マルティン・ルター(1483〜1546)
→ヴィッテンベルク大学の神学部教授。聖書主義を唱え、腐敗していたローマ教皇やカトリック聖職者の権威を否定。

ルター肖像画

信仰義認説
→「人は信仰によってのみ義とされる」行為より信仰を上位に位置付けた。
九十五箇条の論題(1517)
→ヴィッテンベルク城内の教会の門扉に張り出した。心からの信仰のみが魂を救済すると主張し、これが宗教改革のスタートとなった。
●教皇レオ10世
→ルターを破門

国内の諸侯を巻き込む一大改革へ

皇帝カール5世(位1519〜1556)
→カトリックの教えを否定する奴は許さない

カール5世肖像画

ヴォルムス帝国議会(1521)
→皇帝はルターに自説の撤回を強要。ルターはこれを拒否したため皇帝はルターを帝国から追放。
ザクセン選帝侯フリードリヒ
→ルターを保護。ここでルターは『新約聖書』のドイツ語訳を完成させた。

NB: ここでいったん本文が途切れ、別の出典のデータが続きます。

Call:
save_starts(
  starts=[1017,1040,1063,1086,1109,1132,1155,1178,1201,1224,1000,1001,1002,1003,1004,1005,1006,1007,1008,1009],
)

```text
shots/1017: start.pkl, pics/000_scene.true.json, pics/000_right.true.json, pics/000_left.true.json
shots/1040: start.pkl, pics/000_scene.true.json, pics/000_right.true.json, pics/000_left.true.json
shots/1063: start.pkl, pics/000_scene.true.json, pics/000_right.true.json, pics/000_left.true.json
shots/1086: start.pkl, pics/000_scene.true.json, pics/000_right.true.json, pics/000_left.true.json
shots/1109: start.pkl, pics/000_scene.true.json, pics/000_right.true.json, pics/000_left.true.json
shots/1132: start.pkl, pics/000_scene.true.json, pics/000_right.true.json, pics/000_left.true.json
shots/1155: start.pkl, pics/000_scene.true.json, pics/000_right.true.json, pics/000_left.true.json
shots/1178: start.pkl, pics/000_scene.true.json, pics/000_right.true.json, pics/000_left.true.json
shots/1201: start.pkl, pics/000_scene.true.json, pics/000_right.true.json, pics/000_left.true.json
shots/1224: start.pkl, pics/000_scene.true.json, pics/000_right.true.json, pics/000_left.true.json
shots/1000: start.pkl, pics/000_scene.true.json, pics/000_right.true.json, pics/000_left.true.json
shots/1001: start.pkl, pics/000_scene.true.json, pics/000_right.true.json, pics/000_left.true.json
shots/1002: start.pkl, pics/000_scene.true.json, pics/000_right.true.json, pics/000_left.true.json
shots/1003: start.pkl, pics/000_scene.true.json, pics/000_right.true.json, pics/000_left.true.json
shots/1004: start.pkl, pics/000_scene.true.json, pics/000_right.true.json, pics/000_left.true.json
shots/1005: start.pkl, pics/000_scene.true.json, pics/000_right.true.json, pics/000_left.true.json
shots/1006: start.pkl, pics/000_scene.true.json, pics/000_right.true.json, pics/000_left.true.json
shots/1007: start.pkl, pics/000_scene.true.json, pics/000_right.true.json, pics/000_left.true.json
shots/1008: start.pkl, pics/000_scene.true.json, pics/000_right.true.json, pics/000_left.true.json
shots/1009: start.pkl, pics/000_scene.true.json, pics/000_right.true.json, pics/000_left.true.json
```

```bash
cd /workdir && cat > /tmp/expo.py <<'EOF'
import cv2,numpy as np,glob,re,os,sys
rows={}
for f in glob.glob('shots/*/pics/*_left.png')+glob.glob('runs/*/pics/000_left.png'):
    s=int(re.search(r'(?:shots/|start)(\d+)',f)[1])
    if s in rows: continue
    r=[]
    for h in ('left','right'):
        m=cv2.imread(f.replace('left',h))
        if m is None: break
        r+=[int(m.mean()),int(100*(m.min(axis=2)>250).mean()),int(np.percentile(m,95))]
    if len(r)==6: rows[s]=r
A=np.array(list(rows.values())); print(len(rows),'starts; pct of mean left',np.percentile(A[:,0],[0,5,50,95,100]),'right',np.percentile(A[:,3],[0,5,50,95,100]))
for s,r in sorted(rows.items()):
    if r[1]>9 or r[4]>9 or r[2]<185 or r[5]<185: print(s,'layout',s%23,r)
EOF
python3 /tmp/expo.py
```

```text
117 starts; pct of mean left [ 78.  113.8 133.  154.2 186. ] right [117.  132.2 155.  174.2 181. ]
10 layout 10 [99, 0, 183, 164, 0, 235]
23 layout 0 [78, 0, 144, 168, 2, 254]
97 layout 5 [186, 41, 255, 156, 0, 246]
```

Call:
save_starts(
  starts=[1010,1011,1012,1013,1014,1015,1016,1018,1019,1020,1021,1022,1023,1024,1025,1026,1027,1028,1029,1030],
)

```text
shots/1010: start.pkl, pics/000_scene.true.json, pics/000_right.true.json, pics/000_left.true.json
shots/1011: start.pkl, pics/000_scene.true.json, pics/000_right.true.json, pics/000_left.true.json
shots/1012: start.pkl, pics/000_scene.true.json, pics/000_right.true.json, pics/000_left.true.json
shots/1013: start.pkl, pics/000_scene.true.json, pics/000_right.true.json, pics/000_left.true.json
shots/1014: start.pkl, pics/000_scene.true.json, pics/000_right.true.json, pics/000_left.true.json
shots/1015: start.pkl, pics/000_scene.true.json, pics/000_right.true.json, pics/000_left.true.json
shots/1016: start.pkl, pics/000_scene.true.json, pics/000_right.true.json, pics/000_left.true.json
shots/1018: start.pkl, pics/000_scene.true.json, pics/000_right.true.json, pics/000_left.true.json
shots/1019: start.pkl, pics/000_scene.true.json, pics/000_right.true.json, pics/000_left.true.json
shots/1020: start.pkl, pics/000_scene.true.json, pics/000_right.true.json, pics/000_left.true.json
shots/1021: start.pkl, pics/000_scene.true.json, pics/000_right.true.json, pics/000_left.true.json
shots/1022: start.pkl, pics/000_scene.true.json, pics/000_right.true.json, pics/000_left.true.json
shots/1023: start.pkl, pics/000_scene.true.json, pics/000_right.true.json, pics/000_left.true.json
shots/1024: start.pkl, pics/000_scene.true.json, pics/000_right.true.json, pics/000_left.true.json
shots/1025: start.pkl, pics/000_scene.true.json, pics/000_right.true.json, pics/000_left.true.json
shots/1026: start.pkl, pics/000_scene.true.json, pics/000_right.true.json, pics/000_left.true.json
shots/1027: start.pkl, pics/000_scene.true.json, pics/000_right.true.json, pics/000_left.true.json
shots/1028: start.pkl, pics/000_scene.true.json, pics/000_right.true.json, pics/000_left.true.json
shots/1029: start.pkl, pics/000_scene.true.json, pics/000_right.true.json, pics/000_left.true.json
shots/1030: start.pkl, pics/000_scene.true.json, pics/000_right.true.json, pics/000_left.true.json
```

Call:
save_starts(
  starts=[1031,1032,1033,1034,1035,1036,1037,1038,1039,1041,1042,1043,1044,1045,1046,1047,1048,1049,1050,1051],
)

さらにグーテンベルクの発明した活版印刷で大量に聖書が発行され、教会の嘘が瞬く間にばれた。

ルター派の形成
→聖書を信仰上の唯一の権威、信仰義認説を重視。反教皇・皇帝の諸侯から支持を受ける。

◎ドイツ国内の混乱
ドイツ農民反乱(1524〜1525)
→農奴制、領主制、十分の一税の廃止などを要求。トマス・ミュンツァーが農民軍を指揮。宗教階級を農奴解放・共有社会などと結びつけた。
→ルターはそもそも諸侯の世話になっていたため、この反乱には否定的だった。以降、ルターの考えは農民には受け入れられにくくなり、諸侯には人気となった。

ドイツ宗教改革の帰結

ドイツを取り巻く国際情勢の変化

イタリア戦争(1494)
皇帝カール5世vs仏王フランソワ1世
フランスと神聖ローマ帝国はイタリア支配巡って戦争していた。
神聖ローマ皇帝軍がローマ侵入と略奪を行ったことでイタリア=ルネサンスが衰退しアルプス以北へ

◎オスマン帝国の圧迫
→スレイマン1世がハンガリーを併合(1526)。西をフランス、東をオスマン帝国に挟まれており、国内も混乱という大変な状況だった。

◎皇帝カール5世、ルター派を容認(1526)
→上記2つの問題を受け、ドイツ国内の団結を重視した。

◎オスマン帝国の第1次ウィーン包囲
→失敗に終わり神聖ローマ帝国は一旦安定

◎皇帝カール5世、ルター派を再禁止・弾圧(1529)
→ルター派は抗議文を提出。プロテスタントの形成へ。

宗教和議の締結

シュマルカルデン同盟の結成(1530)
→ルター派の諸侯・都市がカール5世の弾圧に対抗し、信仰の自由と防衛を目的に結成。
●シュマルカルデン戦争(1546〜1547)

アウクスブルクの宗教和議(1555)
●ルター派の公認
→諸侯に対して、カトリック派orルター派の選択権を認める。個人の信仰の自由やカルヴァン派の信仰は認められない

領邦教会制の確立
→ルター派諸侯は領内の教会に対する支配権を確立。従来はローマ教皇をトップとして教会も管理されていたが、その権限が領邦に移ったことが歴史的には重要。皇帝の力はさらに衰え、元々ばらばらだったドイツ国内のまとまりはさらになくなった。

スイス・イギリスの宗教改革

スイス宗教改革

フルドリッヒ・ツヴィングリ(1484〜1531)
→チューリヒで宗教改革運動を実施(1523)
 ルターはミサのパンと葡萄酒をキリストの血と肉であることを認めた(この点ではカトリック教会と同じだった)のに対して、ツヴィングリはそれは形式的なものにすぎないとして、象徴としてのみ認めようとした(ルターよりも改革を徹底しようとした)。この意見の相違からルターの協力を得られなかった。

ツヴィングリ肖像画

●カトリック諸侯との戦いで戦死(1531)

ジャン・カルヴァン(1509~1564)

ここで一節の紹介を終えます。